I have selected as many of my observations for temperature of the sir as appeared to be trustworthy, and which, also, were taken contemporaneously with others at Calcutta, and I have compared them with the Calcutta observations, in order to find the ratio of decrement of heat to an increase of elevation. The results of several sets of observations are grouped together, but show so great an amount of discrepancy, that it is evident that a long series of months and the selection of several stations are necessary in a mountain country to arrive at any accurate results. Even at the stations where the most numerous and the most trustworthy observations were recorded, the results of different months differ extremely; and with regard to the other stations, where few observations were taken, each one is affected differently from another at the same level with it, by the presence or proximity of forest, by exposure to the east or west, to ascending or descending currents in the valleys, and to cloud or sunshine. Other and still more important modifying influences are to be traced to the monthly variations in the amount of humidity in the air and the strength of its currents, to radiation, and to the evolution of heat which accompanies condensation raising the temperature of elevated regions during the rainy season. The proximity of large masses of snow has not the influence I should have expected in lowering the temperature of the surrounding atmosphere, partly no doubt because of the more rapid condensation of vapours which it effects, and partly because of the free circulation of the currents around it. The difference between the temperatures of adjacent grassy and naked or rocky spots, on the other hand, is very great indeed, the former soon becoming powerfully heated in lofty regions where the sun’s rays pass through a rarefied atmosphere, and the rocks especially radiating much of the heat thus accumulated, for long after sunset. In various parts of my journals I have alluded to other disturbing causes, which being all more or leas familiar to meteorologists, I need not recapitulate here. Their combined effects raise all the summer temperatures above what they should theoretically be.

In taking Calcutta as a standard of comparison, I have been guided by two circumstances; first, the necessity of selecting a spot where observations were regularly and accurately made; and secondly, the being able to satisfy myself by a comparison of my instruments that the results should be so far strictly comparable.

I have allowed 1° Fahr. for every degree in latitude intervening between Sikkim and Calcutta, as the probable ratio of diminution of temperature.

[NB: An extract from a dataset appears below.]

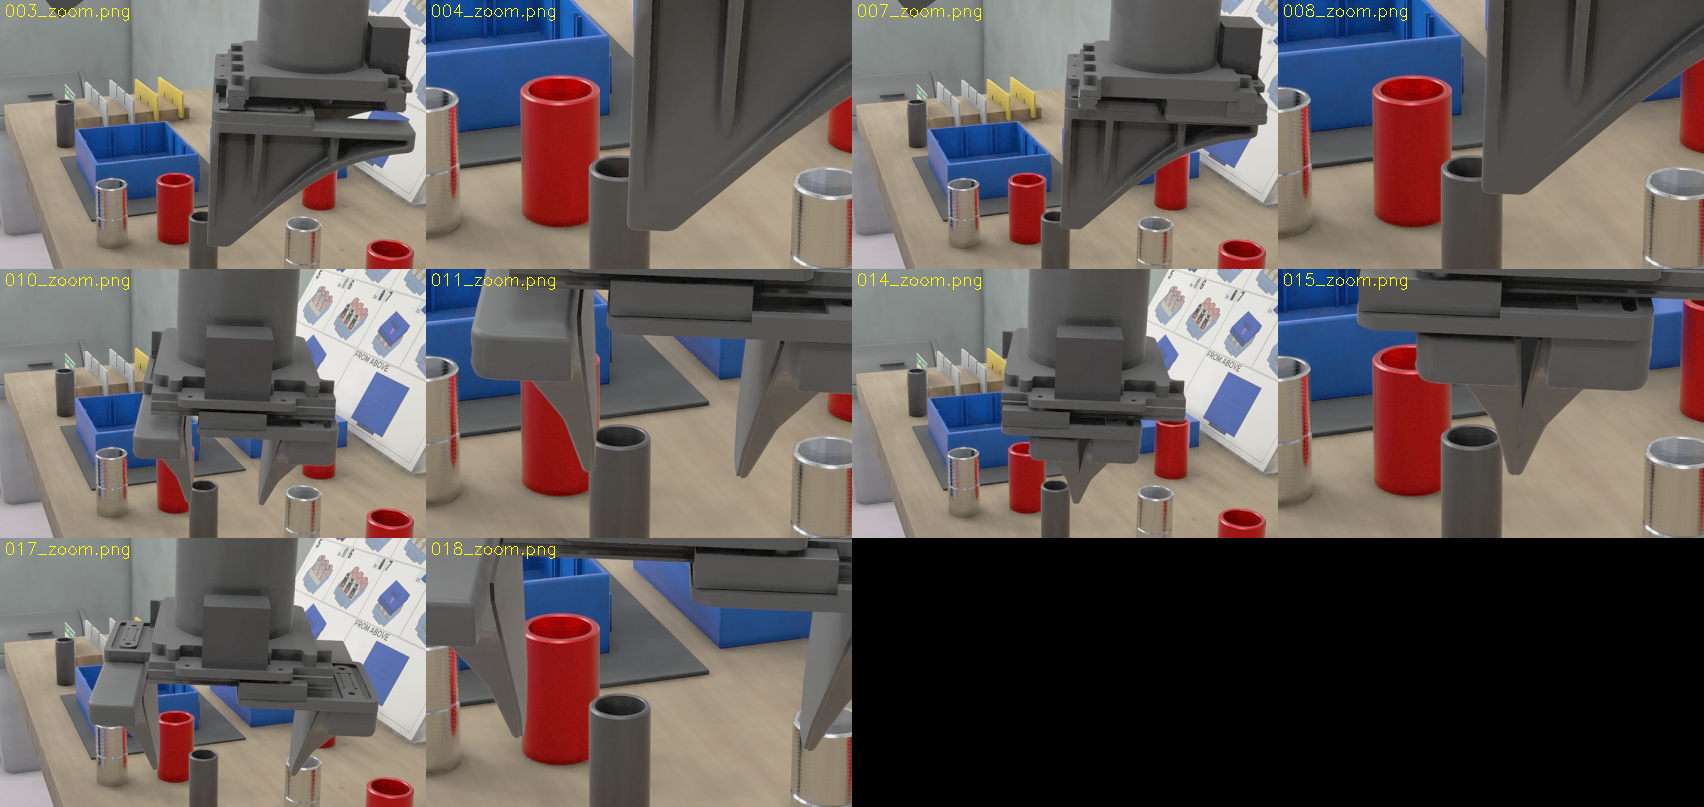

So far as my observations made in east Bengal and in various parts of the Gangetic delta afford a means of solving this question, this is a near approximation to the truth. The spring observations however which I have made at the foot of the Sikkim Himalaya would indicate a much more rapid decrement; the mean temperature of Titalya and other parts of the plains south of the forests, between March and May being certainly 6°–9° lower than Calcutta: this period however is marked by north-west and north-east winds, and by a strong haze which prevents the sun’s rays from impinging on the soil with any effect. During the southerly winds, the same region is probably hotter than Calcutta, there being but scanty vegetation, and the rain-fall being moderate.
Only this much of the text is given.